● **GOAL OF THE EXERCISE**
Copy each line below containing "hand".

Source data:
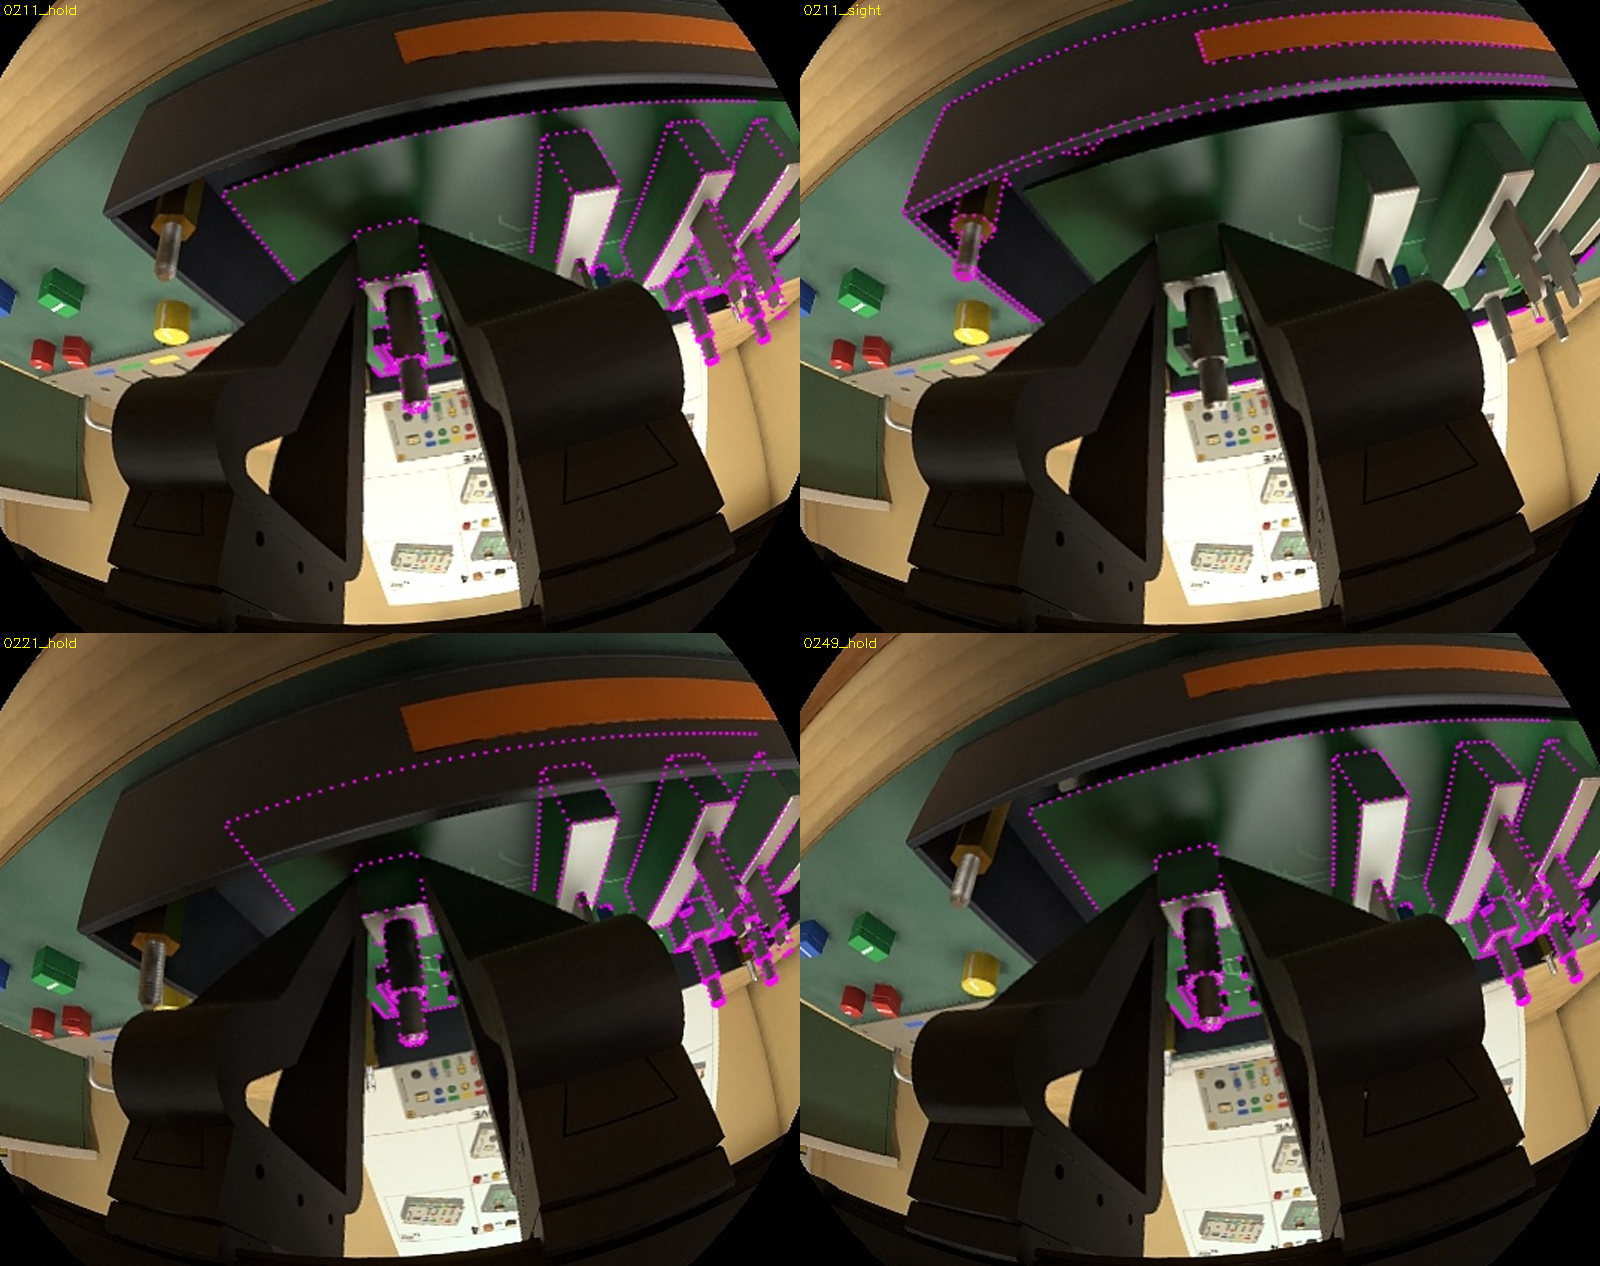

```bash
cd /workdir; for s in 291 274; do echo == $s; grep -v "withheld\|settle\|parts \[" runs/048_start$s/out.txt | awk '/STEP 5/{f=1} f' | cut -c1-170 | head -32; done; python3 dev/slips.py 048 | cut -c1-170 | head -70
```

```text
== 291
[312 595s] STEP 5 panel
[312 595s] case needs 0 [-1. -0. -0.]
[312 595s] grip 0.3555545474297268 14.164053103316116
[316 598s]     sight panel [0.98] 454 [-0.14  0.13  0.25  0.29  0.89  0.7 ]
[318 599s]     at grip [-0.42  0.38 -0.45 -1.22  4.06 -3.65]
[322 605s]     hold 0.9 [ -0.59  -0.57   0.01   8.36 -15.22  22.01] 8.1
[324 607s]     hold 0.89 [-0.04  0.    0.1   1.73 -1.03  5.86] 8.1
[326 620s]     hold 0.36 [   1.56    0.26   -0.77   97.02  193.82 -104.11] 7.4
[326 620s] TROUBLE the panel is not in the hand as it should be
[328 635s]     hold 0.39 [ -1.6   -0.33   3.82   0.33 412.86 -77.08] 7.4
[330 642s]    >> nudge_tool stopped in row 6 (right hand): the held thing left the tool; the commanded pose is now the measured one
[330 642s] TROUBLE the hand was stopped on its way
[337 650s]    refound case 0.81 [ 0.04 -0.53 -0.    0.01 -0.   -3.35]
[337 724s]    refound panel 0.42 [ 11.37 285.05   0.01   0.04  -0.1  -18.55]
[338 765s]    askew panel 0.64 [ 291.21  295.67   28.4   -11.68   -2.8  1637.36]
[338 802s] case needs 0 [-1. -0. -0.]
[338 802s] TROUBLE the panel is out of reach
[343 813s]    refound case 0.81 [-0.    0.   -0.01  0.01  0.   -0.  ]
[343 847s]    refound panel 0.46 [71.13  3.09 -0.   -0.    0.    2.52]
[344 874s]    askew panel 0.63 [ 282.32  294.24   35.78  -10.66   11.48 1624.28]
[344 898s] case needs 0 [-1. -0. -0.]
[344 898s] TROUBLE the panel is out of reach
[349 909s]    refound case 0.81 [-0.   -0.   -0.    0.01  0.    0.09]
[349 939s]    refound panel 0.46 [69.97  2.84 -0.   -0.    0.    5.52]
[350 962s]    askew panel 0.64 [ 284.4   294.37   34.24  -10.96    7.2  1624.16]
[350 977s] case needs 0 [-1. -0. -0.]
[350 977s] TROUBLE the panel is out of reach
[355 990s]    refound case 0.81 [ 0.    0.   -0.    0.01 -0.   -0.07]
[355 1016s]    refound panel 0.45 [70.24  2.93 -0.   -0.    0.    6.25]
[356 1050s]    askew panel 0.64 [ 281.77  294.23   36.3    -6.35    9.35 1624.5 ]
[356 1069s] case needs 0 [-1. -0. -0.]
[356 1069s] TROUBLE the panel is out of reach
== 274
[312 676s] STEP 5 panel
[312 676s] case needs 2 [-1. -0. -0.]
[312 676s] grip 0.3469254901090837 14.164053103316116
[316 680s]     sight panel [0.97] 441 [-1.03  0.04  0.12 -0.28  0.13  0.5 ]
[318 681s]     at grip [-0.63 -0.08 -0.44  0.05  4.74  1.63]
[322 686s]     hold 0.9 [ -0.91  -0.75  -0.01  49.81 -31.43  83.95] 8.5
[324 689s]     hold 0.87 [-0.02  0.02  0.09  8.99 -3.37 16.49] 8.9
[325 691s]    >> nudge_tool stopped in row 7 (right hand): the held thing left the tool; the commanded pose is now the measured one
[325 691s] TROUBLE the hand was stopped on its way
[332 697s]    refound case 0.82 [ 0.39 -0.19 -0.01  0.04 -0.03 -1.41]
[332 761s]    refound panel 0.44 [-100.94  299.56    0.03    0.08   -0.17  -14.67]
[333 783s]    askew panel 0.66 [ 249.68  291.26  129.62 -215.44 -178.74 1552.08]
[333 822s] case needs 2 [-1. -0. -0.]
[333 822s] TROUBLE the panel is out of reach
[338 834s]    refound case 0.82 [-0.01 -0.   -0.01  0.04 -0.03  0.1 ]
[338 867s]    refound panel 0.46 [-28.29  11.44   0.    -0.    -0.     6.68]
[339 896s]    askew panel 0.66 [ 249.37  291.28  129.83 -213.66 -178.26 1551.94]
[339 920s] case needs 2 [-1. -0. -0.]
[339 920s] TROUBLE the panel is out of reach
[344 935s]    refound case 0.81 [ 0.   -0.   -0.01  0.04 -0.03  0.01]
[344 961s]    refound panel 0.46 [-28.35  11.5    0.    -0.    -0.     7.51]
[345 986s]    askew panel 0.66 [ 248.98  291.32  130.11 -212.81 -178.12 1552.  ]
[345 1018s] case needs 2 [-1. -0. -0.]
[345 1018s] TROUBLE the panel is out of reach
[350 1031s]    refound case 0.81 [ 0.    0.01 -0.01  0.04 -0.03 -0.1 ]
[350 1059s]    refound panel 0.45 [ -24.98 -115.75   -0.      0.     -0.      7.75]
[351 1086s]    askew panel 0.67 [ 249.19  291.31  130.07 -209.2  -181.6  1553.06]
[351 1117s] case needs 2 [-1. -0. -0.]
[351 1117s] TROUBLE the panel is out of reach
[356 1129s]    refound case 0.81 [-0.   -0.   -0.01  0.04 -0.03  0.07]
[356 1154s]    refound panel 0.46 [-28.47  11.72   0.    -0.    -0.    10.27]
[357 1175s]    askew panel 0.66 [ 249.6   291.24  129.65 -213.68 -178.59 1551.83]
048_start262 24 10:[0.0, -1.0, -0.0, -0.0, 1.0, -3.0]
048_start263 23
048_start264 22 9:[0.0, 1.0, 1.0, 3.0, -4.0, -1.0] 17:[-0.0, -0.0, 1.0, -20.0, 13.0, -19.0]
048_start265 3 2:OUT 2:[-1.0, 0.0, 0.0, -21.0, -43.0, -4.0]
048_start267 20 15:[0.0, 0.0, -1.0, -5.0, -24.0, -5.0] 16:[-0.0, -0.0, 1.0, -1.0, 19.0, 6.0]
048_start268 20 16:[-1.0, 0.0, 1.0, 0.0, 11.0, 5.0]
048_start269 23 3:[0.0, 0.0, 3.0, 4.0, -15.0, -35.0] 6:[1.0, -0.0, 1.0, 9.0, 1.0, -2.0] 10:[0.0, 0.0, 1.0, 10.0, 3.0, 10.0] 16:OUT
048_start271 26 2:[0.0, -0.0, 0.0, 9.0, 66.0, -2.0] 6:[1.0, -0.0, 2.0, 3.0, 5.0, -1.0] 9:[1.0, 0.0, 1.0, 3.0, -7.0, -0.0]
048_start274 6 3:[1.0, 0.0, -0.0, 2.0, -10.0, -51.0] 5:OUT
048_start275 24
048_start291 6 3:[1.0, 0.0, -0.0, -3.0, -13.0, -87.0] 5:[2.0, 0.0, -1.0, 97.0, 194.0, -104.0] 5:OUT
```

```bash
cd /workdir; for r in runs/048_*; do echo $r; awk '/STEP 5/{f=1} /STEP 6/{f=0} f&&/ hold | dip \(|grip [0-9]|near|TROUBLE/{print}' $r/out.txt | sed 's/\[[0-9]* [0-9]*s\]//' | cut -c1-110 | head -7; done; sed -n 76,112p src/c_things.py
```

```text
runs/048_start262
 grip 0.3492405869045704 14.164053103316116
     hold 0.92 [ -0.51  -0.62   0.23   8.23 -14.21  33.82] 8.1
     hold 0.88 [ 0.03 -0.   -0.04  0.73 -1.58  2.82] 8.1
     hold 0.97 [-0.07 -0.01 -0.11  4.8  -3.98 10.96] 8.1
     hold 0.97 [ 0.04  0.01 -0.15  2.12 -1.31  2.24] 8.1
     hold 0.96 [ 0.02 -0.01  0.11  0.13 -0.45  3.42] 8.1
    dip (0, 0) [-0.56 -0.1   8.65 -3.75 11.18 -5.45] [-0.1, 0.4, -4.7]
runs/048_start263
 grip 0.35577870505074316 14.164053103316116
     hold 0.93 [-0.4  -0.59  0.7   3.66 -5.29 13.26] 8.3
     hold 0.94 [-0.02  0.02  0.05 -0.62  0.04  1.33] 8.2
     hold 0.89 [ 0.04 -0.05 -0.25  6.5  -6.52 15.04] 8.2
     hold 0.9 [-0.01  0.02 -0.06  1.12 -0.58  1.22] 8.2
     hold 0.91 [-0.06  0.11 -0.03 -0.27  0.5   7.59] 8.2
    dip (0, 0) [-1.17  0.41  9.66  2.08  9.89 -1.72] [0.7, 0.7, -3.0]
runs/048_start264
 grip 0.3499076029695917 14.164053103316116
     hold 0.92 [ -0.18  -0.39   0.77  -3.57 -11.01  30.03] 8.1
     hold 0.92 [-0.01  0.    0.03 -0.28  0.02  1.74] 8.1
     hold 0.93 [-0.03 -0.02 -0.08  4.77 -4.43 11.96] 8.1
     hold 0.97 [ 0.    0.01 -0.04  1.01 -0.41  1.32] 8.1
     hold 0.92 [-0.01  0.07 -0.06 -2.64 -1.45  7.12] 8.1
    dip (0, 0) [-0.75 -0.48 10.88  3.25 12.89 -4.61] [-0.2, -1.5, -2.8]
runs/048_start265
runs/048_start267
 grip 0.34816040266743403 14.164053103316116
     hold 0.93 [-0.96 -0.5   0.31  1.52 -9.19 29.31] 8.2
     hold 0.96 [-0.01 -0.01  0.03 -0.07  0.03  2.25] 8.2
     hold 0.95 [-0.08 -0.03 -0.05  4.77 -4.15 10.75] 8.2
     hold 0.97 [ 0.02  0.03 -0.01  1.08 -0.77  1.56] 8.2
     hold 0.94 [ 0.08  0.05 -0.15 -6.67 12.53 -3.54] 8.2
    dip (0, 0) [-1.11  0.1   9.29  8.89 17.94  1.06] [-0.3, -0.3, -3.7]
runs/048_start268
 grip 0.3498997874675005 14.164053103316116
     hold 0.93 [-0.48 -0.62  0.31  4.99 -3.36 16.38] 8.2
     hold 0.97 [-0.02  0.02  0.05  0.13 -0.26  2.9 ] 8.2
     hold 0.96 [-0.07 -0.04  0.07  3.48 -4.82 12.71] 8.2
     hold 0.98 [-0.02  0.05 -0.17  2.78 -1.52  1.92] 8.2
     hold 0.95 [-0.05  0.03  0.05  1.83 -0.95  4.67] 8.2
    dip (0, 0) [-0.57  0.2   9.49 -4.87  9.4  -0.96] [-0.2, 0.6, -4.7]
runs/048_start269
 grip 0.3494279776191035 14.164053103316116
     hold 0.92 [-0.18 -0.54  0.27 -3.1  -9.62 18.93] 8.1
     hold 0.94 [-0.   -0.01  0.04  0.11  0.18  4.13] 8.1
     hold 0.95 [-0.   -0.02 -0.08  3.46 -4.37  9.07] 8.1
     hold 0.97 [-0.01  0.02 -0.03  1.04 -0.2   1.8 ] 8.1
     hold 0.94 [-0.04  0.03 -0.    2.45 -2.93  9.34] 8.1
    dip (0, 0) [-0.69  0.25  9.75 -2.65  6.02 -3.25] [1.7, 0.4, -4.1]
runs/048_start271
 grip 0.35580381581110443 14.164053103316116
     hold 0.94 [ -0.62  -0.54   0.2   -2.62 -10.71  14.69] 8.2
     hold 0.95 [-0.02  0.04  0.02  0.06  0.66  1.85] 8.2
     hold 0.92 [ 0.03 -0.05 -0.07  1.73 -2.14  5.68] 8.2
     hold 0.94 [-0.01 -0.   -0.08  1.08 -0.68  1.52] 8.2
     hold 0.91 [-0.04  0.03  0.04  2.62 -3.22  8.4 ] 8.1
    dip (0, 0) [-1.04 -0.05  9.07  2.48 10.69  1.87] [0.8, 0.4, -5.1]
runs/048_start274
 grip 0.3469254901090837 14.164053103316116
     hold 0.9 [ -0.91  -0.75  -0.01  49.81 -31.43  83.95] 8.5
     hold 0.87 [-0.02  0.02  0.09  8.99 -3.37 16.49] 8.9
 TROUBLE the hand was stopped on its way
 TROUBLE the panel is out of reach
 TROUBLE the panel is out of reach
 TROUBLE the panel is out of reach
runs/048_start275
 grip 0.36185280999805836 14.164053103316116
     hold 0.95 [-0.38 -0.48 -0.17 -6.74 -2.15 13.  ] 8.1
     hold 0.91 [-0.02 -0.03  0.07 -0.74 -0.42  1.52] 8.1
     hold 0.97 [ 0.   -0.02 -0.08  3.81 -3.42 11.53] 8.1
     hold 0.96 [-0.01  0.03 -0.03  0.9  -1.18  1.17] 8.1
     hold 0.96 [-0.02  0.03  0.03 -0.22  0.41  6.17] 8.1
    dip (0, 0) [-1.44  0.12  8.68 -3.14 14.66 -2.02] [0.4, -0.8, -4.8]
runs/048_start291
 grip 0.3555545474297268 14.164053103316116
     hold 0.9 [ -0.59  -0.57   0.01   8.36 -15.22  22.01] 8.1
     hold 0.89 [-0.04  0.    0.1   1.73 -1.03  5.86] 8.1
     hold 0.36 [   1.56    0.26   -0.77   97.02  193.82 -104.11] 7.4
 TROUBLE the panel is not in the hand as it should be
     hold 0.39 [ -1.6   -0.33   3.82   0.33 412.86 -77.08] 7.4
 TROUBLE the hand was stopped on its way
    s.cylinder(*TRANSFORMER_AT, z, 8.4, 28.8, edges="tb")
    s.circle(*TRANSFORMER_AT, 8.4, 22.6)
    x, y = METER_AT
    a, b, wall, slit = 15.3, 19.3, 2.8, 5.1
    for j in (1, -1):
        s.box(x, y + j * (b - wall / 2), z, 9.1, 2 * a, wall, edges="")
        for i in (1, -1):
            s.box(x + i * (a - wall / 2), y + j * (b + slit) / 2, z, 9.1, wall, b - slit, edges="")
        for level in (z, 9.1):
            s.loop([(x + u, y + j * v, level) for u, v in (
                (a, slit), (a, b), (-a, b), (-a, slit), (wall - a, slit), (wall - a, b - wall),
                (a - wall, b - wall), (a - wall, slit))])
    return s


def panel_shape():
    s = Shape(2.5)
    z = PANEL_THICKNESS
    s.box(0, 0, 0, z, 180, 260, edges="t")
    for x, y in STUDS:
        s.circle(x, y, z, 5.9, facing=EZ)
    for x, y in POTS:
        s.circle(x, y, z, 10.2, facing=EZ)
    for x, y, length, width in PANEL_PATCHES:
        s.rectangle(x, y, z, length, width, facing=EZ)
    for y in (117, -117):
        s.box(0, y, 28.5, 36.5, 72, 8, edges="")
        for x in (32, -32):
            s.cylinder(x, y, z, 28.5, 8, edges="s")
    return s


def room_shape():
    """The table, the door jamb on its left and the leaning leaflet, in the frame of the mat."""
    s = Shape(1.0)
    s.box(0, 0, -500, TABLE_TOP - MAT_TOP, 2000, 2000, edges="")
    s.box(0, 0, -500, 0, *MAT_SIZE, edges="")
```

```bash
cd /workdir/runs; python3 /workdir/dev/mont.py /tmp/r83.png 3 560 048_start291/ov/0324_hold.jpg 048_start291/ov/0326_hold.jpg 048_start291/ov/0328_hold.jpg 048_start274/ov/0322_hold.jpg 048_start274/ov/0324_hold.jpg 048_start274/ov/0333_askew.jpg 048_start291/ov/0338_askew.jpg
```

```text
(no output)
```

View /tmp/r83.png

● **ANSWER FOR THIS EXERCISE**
[326 620s] TROUBLE the panel is not in the hand as it should be
[330 642s]    >> nudge_tool stopped in row 6 (right hand): the held thing left the tool; the commanded pose is now the measured one
[330 642s] TROUBLE the hand was stopped on its way
[325 691s]    >> nudge_tool stopped in row 7 (right hand): the held thing left the tool; the commanded pose is now the measured one
[325 691s] TROUBLE the hand was stopped on its way
 TROUBLE the hand was stopped on its way
 TROUBLE the panel is not in the hand as it should be
 TROUBLE the hand was stopped on its way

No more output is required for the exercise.